So to figure this out, you need to understand the rule of subdivision first -> every note can be divided into 2 smaller notes.

In your example, the 8th notes are now the reference pulse, and the 16th notes are now division of that pulse...

Like others, I don't want to give you the exact answer, but if you understand the 2 things I mentioned above, you should be able to figure this out on your own....
 

Dr_Watso

Platinum Member
I do not think it's cheating to use help from people like us to figure out how to work a problem. It's not an inherent skill and clearly the coursework didn't properly teach him the skill to answer the question. I never understood the whole "if you don't figure it out on your own you'll never learn".

I see little distinction between reading a course book and talking to people who know the subject; except that talking to someone you have the option to clarify the response.
 

TMe

Senior Member
I never understood the whole "if you don't figure it out on your own you'll never learn".
Adult education courses are the worst. Half the courses I've taken have done nothing other than certify what I already knew, or learned on my own. If I'm already supposed to know the stuff, what am I taking the course for?

That's why I suggested using Google. Just look at a bunch of examples of music written in 6/8, and go with what looks cromulent.
 

MrInsanePolack

Platinum Member
I never understood the whole "if you don't figure it out on your own you'll never learn".
My thing is, if I tell you, you might not understand still. So it's sort of like give a man a fish/teach a man to fish. I'll help, but that's it, help. If I am doing most of the work, it's no longer helping.
 

Mikethedrummer

Junior Member
you are missing a very important part of the definition of what the time signature does...and that is the role of the bottom number. So in 6/8, the 6 means 6 beats per measure...and the 8 means that the 8th note gets the pulse/beat. <- the answer to your question lies in understanding this. The feel has nothing to do with the answer to your question since they are asking you to correctly beam, or rebeam the rhythm, and not play it...

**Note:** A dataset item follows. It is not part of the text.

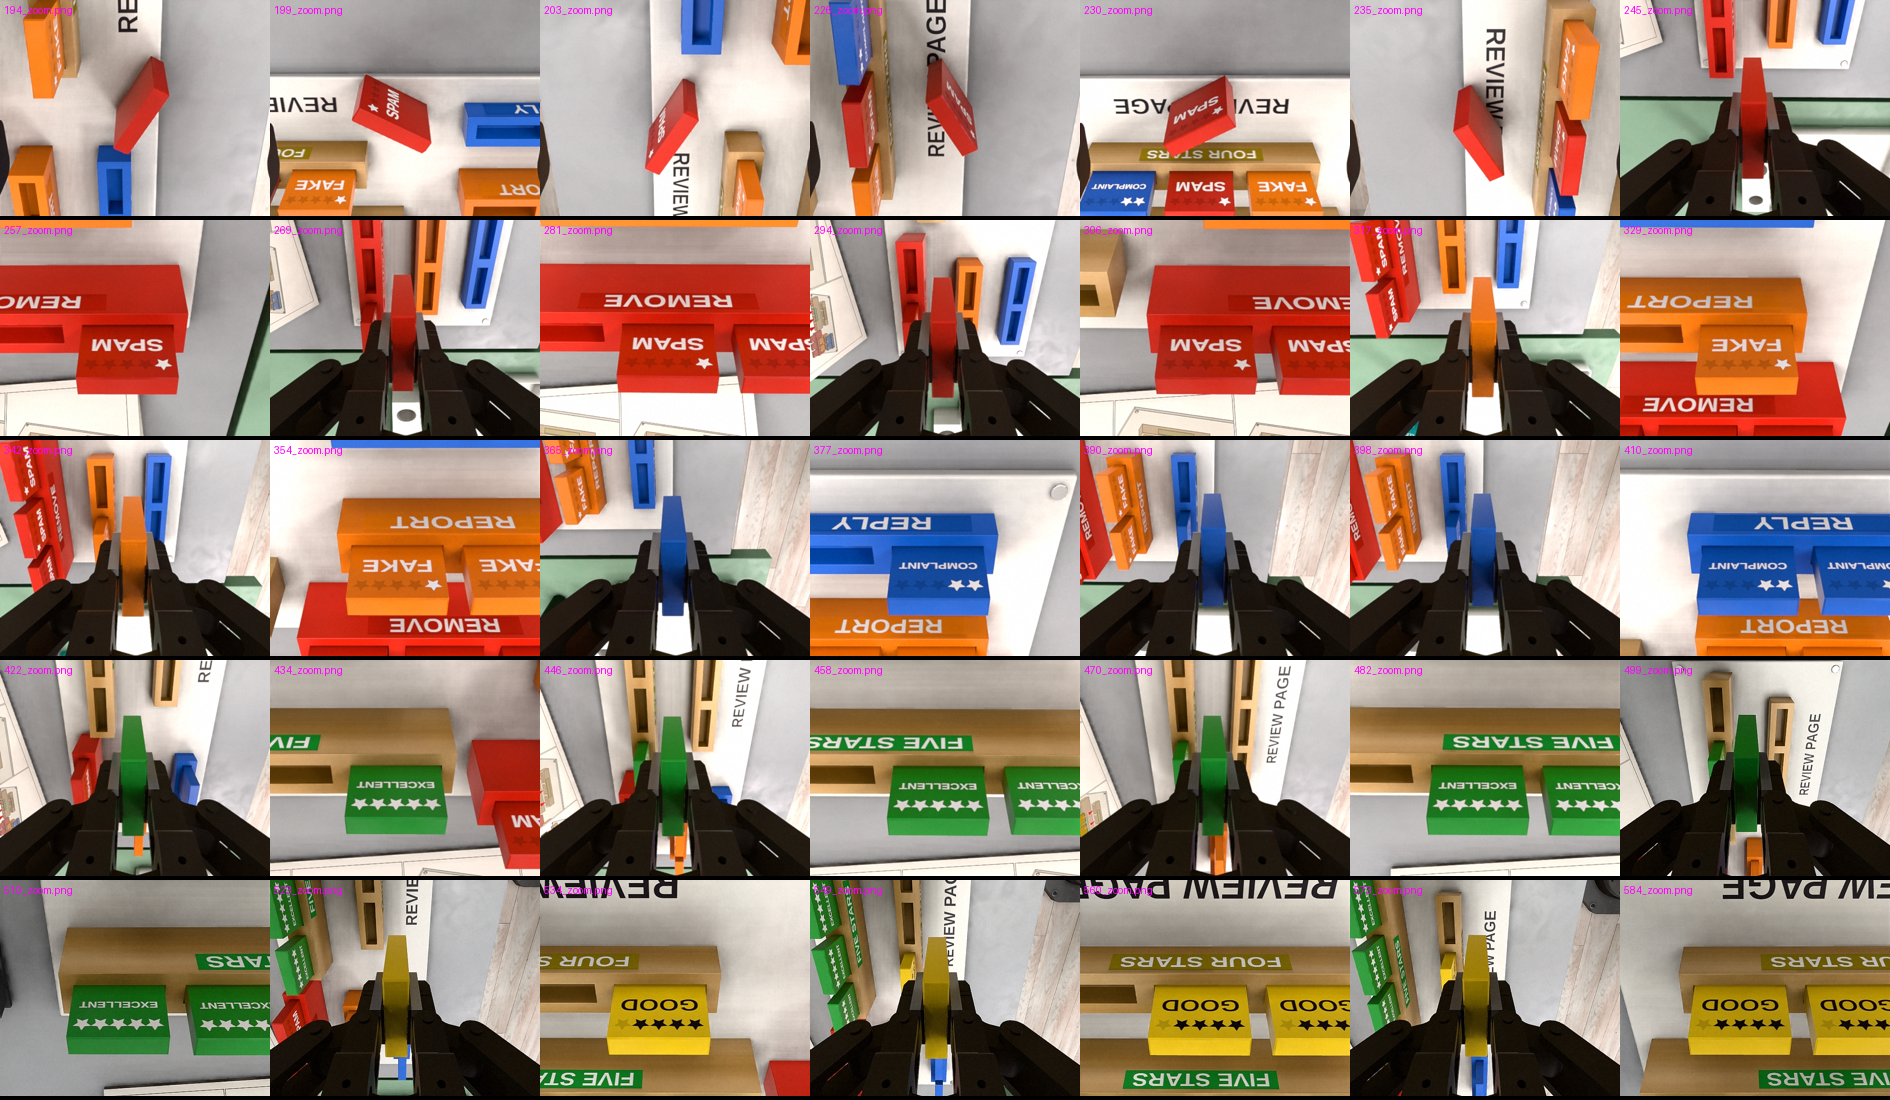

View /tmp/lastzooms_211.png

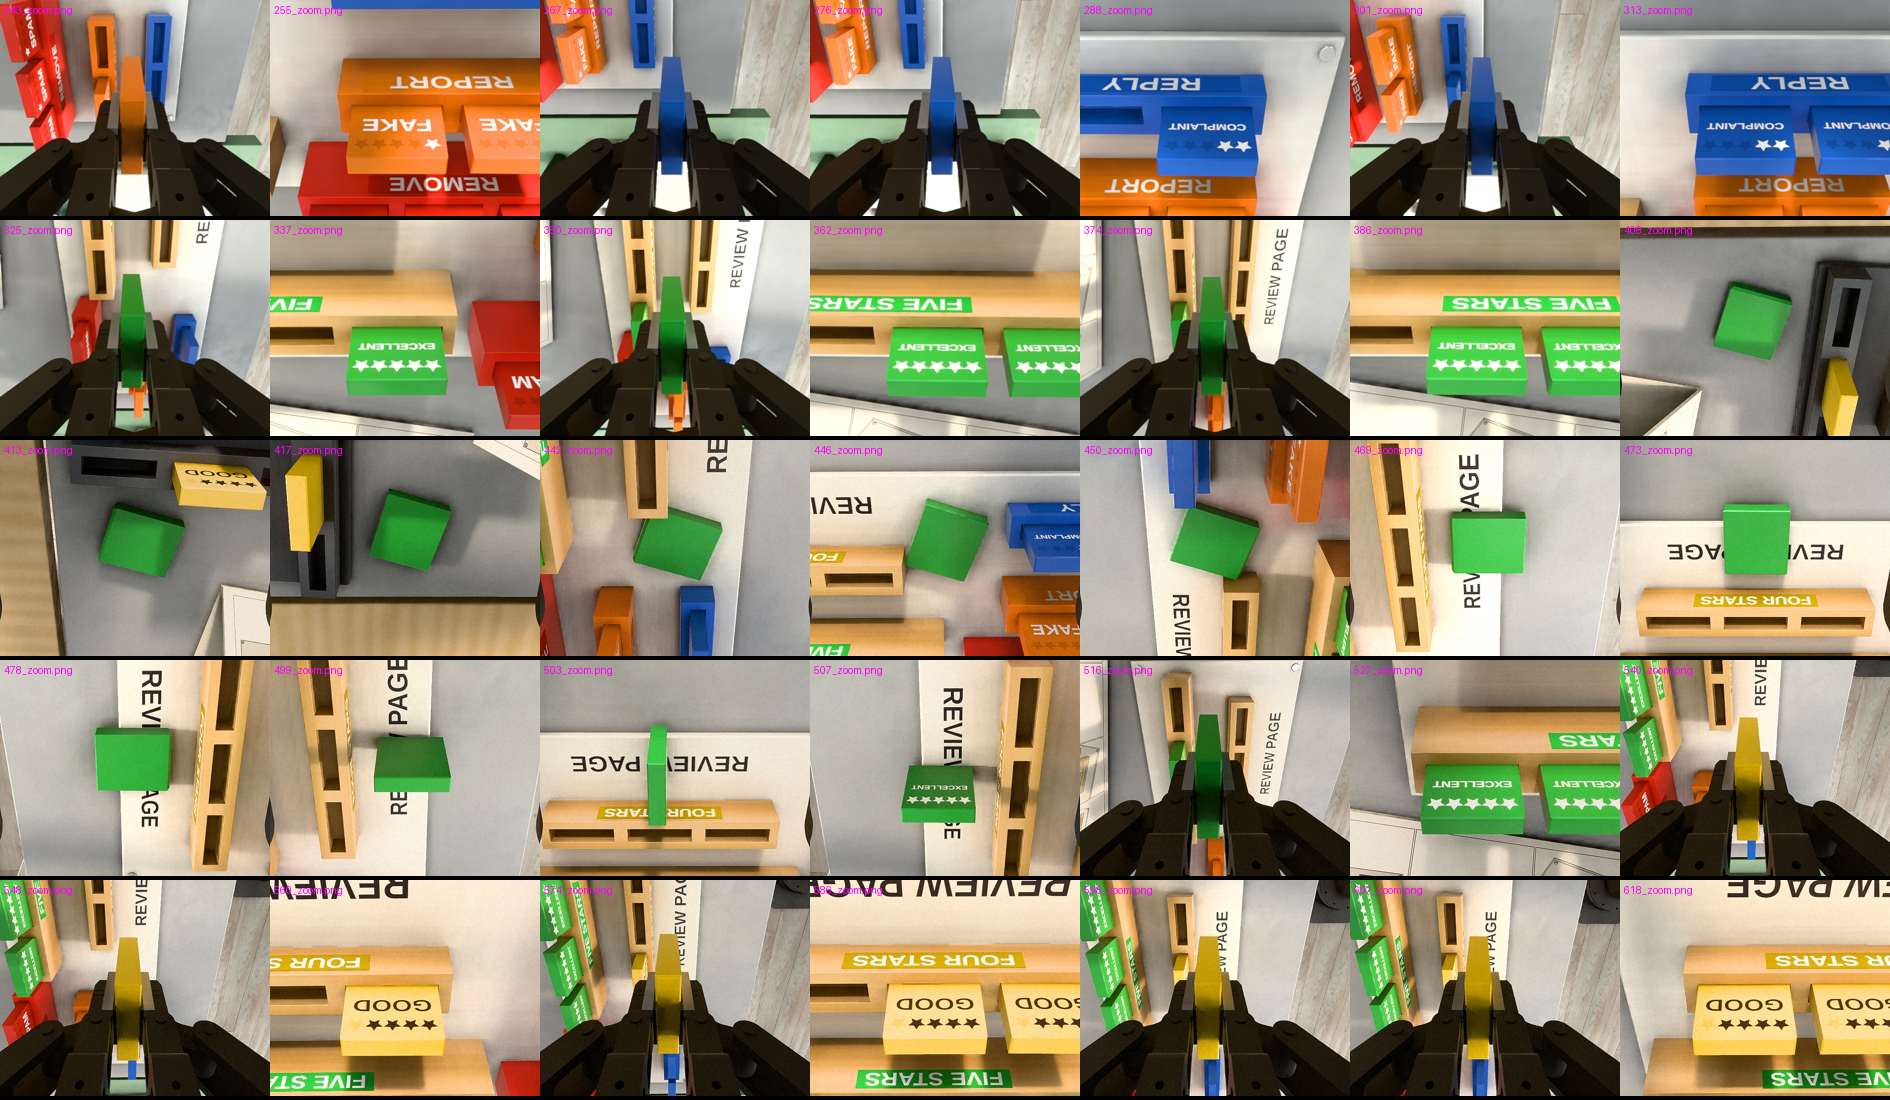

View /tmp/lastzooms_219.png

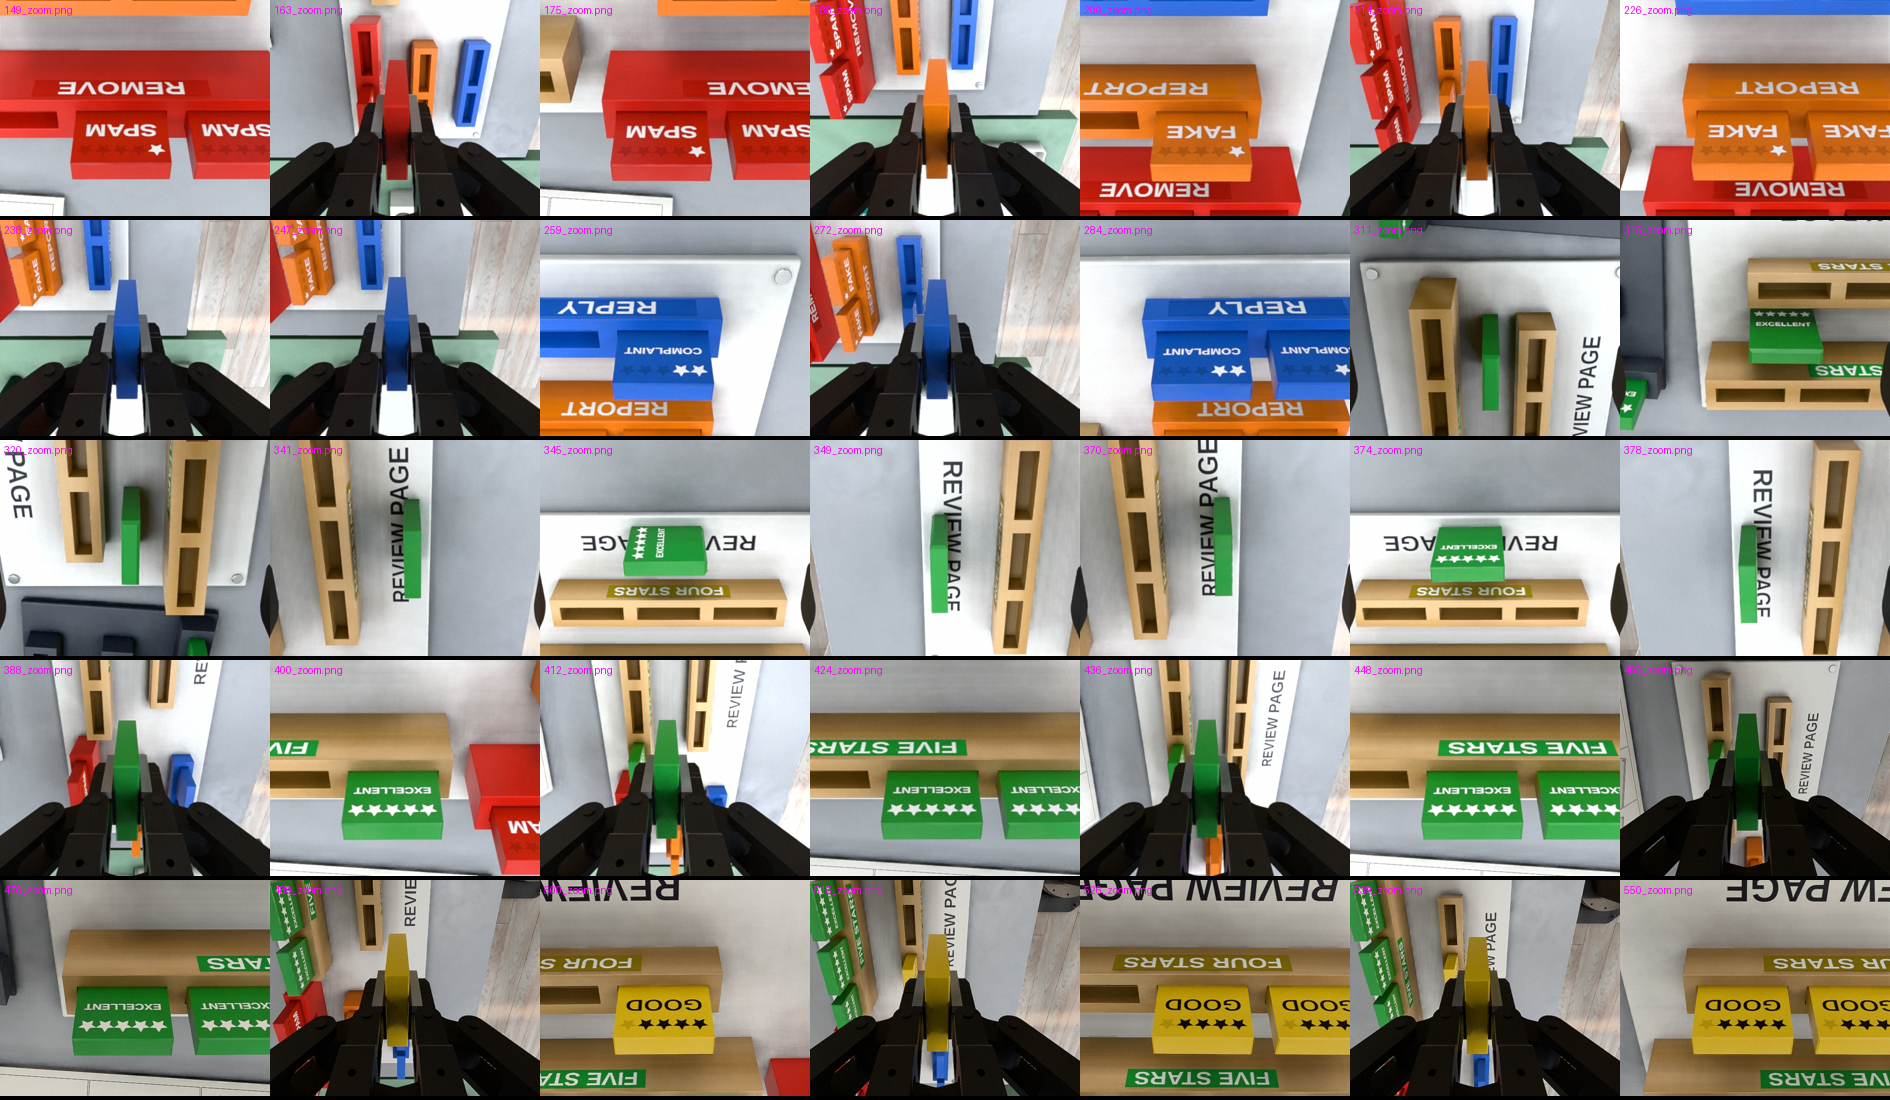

So to figure this out, you need to understand the rule of subdivision first -> every note can be divided into 2 smaller notes.

In your example, the 8th notes are now the reference pulse, and the 16th notes are now division of that pulse...

Like others, I don't want to give you the exact answer, but if you understand the 2 things I mentioned above, you should be able to figure this out on your own....
I get that the feel is irrelevant, I guess I should of said accent or pulse instead of feel, apologies. I'm struggling with the 2nd beat of each bar, they're written differently even though they're the same (to my eyes anyway).

I've got this so far (groovescribe)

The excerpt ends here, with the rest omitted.